The mesh phenomenon has started to gather steam, and big players such as Motorola and Nortel have joined the mesh platform in the past few months. Large Wi-Fi operators like Boingo have also begun tying up with mesh-based service providers.

Standards and regulations: All current mesh offerings are based on proprietary protocols and are not inter-operable with each other. This may hinder faster uptake of the technology because the incompatibilities between proprietary networks will prevent groups of mesh users from communicating with each other directly.

That said, progress has been made towards standardisation by setting up a new IEEE task group in July 2004. This group is working on wireless mesh standards known as IEEE 802.11s. Publication of these standards is estimated to be at least three years away.

When used with Wi-Fi standards, mesh networks do not face any regulatory challenges as the 2.4 GHz band is globally licence-free. As for the 5 GHz frequency band, although it is an unlicenced band in Europe, some countries do not allow its outdoor use.

Security Issues: Since most current implementations of mesh networks are based on Wi-Fi, questions are bound to arise on the security aspect. To counter this, mesh vendors claim they have developed protocols providing built-in security mechanisms like advanced encryption on the backbone link and user authentication. Additionally, work is already in progress to incorporate the IEEE 802.11i security standards into Wi-Fi mesh products.

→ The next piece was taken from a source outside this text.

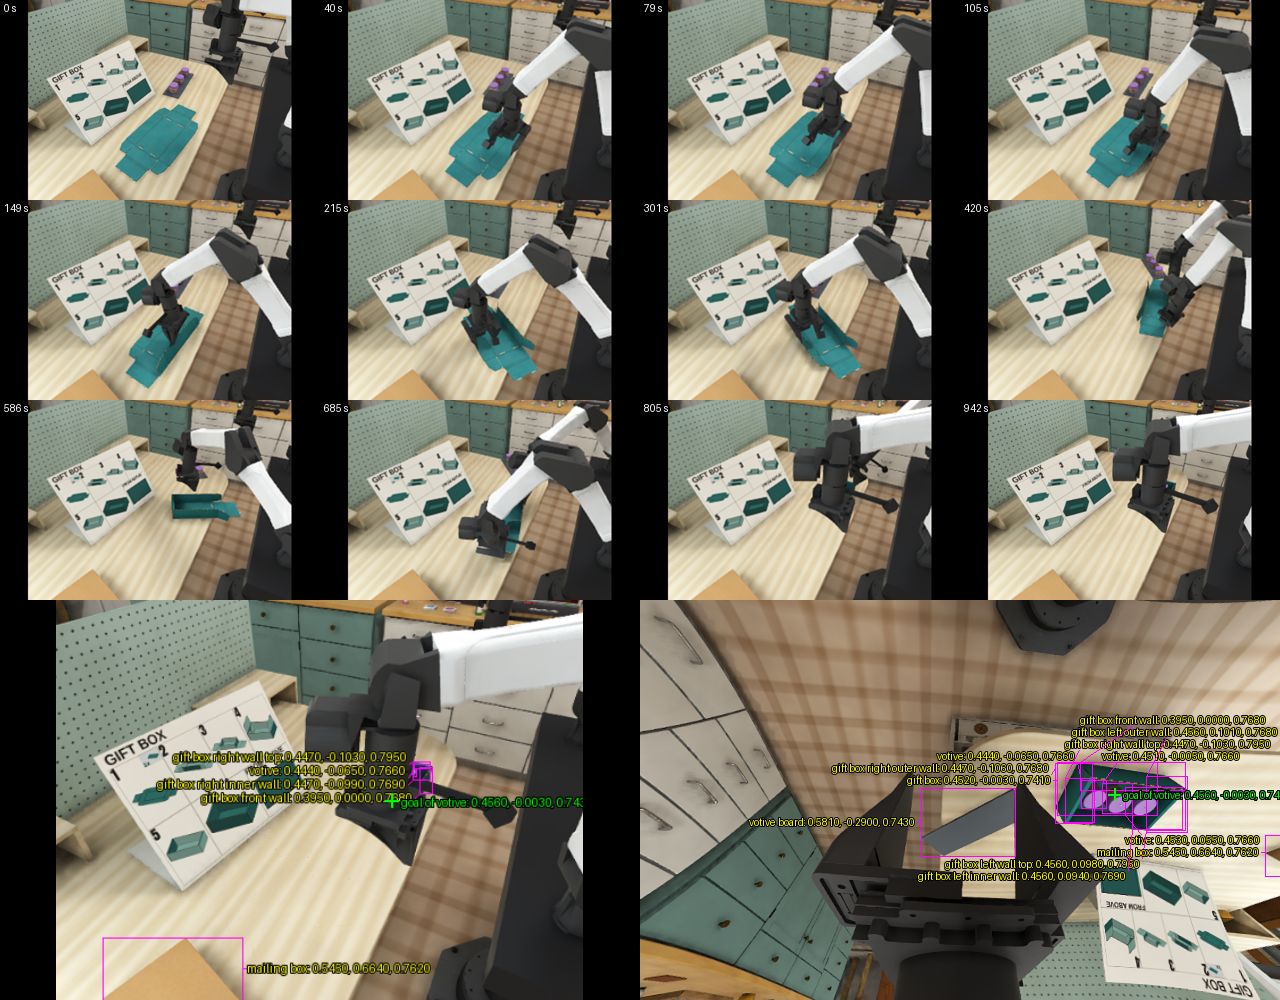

Technological Stability: A large city-wide mesh network may have its bandwidth choked by too many routing information updates. Similarly, the ability to maintain low latencies over multiple hops is an area of concern. Sustained bandwidth availability with low latencies is a must for providing services like Video on Demand (VoD) and VoIP.

Solutions On Offer

Vendors have come up with innovative solutions to overcome these issues. On offer are multi-radio solutions to provide sustained bandwidth, and software suites to create QoS solutions for applications like VoD and VoIP. However, to date there is no installation large enough to substantiate the claims.

Give It A Couple Of Years

Mesh technology possesses most of the necessary success drivers, and work is continuing to resolve the remaining glitches. As barriers are removed over the next few years, and as the technology evolves, ironing out performance issues, the disruptive potential of mesh networks will grow in scale and scope.

It is possible that 2005 will see niche segment mesh implementations give way to increased deployments of large-scale, city-wide broadband networks. By 2006, based on the performance results of broadband deployments in cities like Taipei and Philadelphia, we can expect the number of greenfield operators to mushroom globally, trying to replicate the success.

The biggest trigger for mass deployment of large scale mesh networks will be the availability of the 802.11s standardisation in 2007 which will bring the true disruptive potential of these networks to fruition.